JPMorgan maintained its Overweight rating on Ping An (02318.HK) after the insurer’s core earnings rose 7.6% and life insurance sales grew 20.8% in the first quarter.
The report from JPMorgan, which hosted the insurer at its Asia Insurance Forum, highlighted the solid performance and potential for sustained double-digit growth in new business value for the full year.
The bank's analysis pointed to robust solvency, with Ping An Life’s core adequacy ratio at 131% and Ping An Property & Casualty at 172%, both far exceeding the 50% regulatory floor. The price target was held at HKD90.
JPMorgan believes Ping An's improved asset-liability management and a shift away from interest rate-sensitive products will ensure earnings resilience and support its dividend, a key factor for investors.
Solvency and Growth Underpin Thesis
According to the report, Ping An's asset management segment is no longer expected to be a drag on core earnings growth this year. The bank sees the expansion of participating insurance policy sales as a key factor that will help the company's contractual service margin (CSM) absorb investment volatility, ensuring more resilient earnings.

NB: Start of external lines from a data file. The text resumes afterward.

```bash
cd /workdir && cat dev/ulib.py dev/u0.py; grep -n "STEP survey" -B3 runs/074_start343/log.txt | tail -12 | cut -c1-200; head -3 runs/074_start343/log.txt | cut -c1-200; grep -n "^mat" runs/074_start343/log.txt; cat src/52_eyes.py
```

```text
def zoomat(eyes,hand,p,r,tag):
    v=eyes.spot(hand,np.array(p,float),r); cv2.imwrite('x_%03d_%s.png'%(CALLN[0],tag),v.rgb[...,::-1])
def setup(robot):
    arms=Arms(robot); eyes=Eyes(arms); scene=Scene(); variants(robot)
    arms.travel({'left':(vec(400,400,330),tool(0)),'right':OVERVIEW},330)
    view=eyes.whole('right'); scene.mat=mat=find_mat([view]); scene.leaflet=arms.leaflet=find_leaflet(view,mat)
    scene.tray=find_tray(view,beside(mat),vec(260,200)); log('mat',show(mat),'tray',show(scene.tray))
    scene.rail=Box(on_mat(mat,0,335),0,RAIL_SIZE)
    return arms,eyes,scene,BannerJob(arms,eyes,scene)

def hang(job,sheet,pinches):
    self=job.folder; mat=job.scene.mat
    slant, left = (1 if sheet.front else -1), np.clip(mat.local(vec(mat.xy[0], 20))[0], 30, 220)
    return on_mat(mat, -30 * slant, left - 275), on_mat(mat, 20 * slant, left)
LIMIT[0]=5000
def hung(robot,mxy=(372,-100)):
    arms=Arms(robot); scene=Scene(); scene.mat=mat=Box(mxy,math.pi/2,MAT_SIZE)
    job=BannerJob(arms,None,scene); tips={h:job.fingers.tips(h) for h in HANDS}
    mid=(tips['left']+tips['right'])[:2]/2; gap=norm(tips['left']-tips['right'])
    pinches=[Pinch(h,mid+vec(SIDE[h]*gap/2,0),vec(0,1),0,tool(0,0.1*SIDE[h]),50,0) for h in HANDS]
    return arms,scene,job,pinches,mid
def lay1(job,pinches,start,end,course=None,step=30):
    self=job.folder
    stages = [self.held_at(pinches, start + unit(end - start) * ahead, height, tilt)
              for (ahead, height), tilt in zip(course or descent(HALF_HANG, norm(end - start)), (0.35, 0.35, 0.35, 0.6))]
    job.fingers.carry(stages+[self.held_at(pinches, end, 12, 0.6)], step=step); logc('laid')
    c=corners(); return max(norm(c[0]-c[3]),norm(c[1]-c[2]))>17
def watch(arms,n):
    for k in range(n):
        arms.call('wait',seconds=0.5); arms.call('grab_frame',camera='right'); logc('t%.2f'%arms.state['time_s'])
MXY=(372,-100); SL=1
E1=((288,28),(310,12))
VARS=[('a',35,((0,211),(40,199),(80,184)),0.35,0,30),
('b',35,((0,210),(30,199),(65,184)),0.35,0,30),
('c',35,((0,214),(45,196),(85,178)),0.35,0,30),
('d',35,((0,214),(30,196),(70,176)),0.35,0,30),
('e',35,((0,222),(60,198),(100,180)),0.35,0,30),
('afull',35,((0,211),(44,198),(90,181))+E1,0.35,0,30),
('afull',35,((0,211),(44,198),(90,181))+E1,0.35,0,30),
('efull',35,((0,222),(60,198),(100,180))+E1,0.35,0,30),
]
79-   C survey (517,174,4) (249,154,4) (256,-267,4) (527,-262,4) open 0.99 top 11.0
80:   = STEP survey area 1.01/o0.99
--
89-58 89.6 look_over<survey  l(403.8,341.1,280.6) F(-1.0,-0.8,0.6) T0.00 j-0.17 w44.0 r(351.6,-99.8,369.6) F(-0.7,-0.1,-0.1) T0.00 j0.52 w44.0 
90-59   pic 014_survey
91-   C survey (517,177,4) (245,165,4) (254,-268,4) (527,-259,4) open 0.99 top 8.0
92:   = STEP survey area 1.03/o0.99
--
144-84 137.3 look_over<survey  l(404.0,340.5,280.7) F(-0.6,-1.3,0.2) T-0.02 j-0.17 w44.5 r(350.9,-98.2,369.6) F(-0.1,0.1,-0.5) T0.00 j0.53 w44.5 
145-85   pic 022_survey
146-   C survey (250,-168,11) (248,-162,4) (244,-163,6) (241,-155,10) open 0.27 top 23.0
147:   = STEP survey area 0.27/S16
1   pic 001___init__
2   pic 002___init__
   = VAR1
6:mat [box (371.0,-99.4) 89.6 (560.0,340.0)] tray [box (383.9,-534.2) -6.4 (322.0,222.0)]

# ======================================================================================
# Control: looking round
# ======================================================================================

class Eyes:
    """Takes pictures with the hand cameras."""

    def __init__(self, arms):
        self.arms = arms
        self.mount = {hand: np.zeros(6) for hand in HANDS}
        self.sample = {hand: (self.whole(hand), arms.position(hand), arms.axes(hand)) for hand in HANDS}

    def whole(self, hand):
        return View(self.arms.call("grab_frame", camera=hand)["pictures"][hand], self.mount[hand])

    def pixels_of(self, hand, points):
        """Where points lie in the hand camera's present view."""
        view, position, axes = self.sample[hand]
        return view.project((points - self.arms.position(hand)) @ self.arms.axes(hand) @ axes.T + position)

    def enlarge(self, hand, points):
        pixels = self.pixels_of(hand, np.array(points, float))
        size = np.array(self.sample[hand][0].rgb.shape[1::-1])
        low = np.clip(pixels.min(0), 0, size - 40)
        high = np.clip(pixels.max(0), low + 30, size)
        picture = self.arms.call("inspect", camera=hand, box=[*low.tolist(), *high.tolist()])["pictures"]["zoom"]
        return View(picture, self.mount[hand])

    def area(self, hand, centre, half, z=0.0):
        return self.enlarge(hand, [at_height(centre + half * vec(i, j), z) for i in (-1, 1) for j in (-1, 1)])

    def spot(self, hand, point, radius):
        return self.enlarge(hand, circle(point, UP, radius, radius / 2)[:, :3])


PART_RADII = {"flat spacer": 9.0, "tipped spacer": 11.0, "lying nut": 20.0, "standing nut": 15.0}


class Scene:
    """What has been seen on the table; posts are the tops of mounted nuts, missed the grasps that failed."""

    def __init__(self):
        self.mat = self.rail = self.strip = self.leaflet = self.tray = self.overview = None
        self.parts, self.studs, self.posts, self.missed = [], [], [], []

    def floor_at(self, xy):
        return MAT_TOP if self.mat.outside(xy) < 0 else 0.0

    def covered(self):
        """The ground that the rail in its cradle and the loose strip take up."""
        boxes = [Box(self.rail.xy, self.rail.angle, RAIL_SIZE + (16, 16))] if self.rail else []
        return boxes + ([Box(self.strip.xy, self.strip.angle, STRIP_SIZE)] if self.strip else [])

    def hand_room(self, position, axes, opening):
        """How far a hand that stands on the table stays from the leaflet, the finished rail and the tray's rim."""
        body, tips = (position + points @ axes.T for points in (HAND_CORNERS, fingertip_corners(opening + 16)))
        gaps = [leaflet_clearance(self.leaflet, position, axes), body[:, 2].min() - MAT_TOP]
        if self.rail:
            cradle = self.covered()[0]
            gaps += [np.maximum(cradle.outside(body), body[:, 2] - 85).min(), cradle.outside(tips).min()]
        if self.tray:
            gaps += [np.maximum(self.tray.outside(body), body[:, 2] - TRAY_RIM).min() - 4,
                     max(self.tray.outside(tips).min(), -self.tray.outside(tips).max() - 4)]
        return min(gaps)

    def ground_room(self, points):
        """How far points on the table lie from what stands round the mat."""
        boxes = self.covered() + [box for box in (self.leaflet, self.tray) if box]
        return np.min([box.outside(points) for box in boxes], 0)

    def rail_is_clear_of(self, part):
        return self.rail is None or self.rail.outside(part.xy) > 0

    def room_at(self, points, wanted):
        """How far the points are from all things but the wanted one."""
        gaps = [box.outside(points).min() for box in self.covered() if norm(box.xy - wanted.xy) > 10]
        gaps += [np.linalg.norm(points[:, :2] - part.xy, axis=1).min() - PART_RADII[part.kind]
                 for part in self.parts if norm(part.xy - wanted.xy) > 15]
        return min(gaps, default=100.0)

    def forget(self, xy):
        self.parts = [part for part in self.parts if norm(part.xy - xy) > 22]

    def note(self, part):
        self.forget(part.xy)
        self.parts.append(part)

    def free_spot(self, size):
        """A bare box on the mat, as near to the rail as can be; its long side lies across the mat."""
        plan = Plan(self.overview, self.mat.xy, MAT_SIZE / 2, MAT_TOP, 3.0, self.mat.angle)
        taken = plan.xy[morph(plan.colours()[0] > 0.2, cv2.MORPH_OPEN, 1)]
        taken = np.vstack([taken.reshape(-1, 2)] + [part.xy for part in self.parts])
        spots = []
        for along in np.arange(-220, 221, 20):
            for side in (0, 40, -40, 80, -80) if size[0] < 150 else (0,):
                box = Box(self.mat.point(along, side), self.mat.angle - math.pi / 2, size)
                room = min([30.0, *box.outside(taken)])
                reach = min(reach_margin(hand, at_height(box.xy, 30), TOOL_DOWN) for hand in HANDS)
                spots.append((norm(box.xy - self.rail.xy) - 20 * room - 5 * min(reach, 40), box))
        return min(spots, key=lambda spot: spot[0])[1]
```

The strong capital position is a cornerstone of the bullish thesis. With solvency ratios well above the regulatory minimums, JPMorgan noted the company has a solid foundation for both sustained business growth and continued dividend distributions to shareholders. This contrasts with a sector that has faced pressure from volatile markets, with peer China Life (02628.HK) also navigating the challenging environment.
The positive assessment from a major investment bank could bolster investor confidence in Ping An and the broader Chinese insurance sector. Investors will be watching for continued execution on new business growth in the upcoming quarters.
This article is for informational purposes only and does not constitute investment advice.